The Wet Spots’ Big Ass Show
The Wet Spots
The moistness is back. The stain spreads ever wider. The love has never been more supple and lubricated. Transcendant filthmëisters The Wetspots are back from Toronto with another show, this time focusing a wee bit more on the late discovery at their last show that Cass King and John Woods are amazing comic improvisers. With their encyclopedic knowledge of stuff you never knew there were questions for, their wonderful, evangelistic fervour of human sexuality, and their clever, snappy songs, King and Woods blaze a path to righteous orgasm for us all. I’ve heard criticisms that all their songs are basically cheap punning explorations of anal sex, and this may be true. I’ve never had anal sex, for all I know there really are an infinite number of ancient wisdoms to be discovered up my bum. I don’t think I even have an anus. All I know is when I sit down on the porcelain aquarium in The Sitting Shrine I release little brown fishes every night, and sometimes in the morning. That this magical nether region could be open to pleasure is something I have to take the Wet Spots word for, and frankly, you should too. Sex is repetitive, that doesn’t make it less beautiful. The Wet Spots are not repetitive. They just know when you’ve found that spot, oh yeah, that spot right there, that’s it, yeah– you keep working it ‘till you bliss. So, see you there. I’ll be the one in the darkened corner taking notes with a confused look on my face.

Yes We Have No Bananas!
Tarzan’s Wife
I know this preview was to be of stuff I felt I could reasonably guarantee, through past experience, was a good bet, but I have a gut feeling about Yes! We Have No Bananas that says this could be a winner. I dunno. Charlotte Schiøler from Denmark sent me one of the sweetest, most sincerely offbeat press packs ever. The way she uses words and conjures images suggests a beautiful brain.

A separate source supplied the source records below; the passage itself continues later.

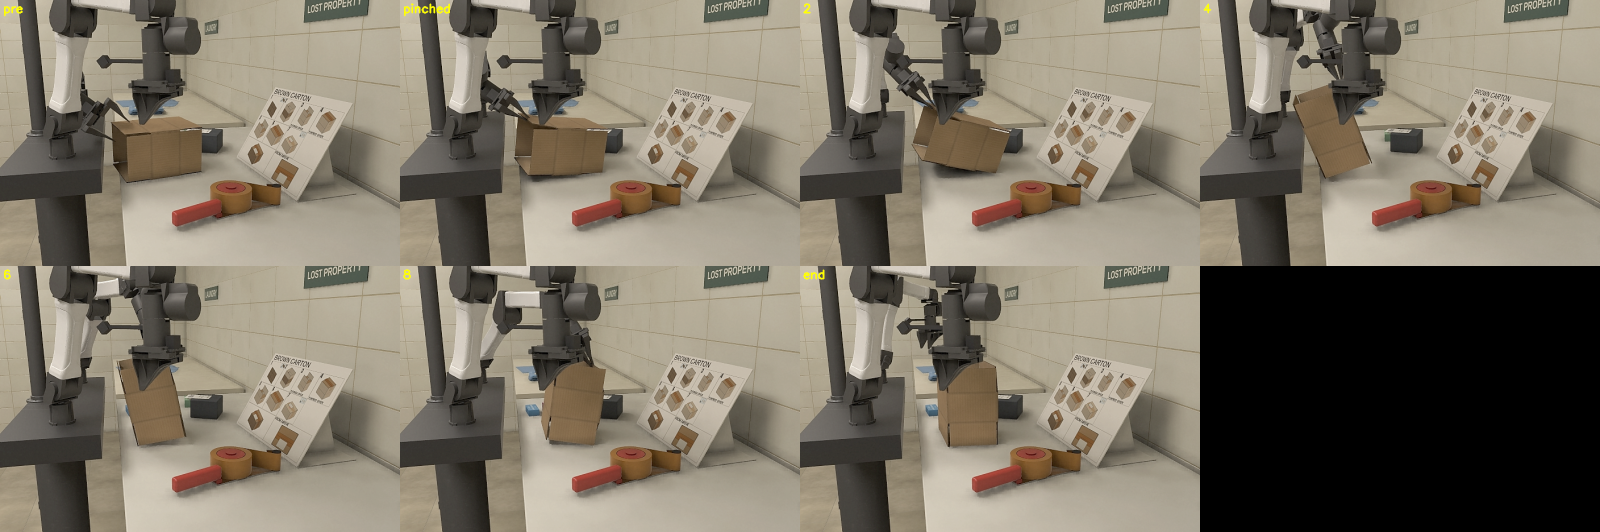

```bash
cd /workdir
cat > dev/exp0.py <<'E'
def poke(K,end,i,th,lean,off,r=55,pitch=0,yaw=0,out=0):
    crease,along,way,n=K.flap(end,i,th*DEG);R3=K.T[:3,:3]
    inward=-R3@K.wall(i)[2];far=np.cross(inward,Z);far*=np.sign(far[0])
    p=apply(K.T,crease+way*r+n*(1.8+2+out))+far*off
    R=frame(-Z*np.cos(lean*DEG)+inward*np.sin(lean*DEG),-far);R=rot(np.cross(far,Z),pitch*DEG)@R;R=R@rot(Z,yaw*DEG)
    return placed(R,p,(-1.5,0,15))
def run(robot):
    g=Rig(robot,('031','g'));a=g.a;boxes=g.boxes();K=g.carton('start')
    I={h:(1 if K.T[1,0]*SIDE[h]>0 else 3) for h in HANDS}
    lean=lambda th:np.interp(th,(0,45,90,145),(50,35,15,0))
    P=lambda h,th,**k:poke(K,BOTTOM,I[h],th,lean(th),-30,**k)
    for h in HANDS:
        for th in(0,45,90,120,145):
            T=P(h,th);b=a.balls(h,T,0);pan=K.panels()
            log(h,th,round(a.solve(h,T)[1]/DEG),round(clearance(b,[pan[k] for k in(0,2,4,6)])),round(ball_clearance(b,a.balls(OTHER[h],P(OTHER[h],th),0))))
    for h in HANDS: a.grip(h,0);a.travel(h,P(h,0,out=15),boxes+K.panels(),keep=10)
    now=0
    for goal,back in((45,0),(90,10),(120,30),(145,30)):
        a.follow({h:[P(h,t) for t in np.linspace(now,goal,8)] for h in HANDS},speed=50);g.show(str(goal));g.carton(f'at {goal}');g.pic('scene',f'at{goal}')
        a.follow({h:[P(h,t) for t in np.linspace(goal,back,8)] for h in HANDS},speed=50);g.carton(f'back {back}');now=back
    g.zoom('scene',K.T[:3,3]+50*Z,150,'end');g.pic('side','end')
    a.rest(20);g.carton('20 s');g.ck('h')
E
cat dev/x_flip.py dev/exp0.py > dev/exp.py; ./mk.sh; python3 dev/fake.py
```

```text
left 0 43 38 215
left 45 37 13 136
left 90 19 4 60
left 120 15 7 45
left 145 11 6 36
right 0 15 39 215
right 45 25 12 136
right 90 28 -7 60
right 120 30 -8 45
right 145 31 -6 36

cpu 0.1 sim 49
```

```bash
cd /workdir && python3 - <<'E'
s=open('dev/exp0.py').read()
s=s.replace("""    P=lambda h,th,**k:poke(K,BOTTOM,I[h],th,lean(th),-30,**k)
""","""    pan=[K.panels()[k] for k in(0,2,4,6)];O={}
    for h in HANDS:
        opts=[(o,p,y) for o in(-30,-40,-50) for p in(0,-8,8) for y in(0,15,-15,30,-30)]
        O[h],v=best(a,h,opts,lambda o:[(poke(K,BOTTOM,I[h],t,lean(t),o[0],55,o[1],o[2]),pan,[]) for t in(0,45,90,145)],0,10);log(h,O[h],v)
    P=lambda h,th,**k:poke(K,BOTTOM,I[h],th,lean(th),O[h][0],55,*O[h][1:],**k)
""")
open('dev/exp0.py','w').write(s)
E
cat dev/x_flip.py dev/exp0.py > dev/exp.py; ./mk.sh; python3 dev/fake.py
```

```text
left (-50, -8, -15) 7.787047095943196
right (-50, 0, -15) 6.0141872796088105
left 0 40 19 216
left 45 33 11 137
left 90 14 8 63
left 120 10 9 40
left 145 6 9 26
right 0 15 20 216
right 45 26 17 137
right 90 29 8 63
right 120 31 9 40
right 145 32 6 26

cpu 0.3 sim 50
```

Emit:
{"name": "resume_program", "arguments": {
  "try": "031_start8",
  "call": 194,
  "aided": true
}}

Her quirky humour seems unforced in a way many “zany” press packs do not manage. The show is about a woman on a stream of consciousness journey escaping her magical life to reach a mundane one as a housewife in Alabama, and realizes her mistake too late. Or it might be. I dunno. In the bio of her bumph, with a happy candour she describes how when she was five she saw a snake charmer on television, fell instantly in love with him and decided to devote her life to finding him by reanimating her toy elephant. And then followed through. It makes no sense, but she sounds a loveable kook.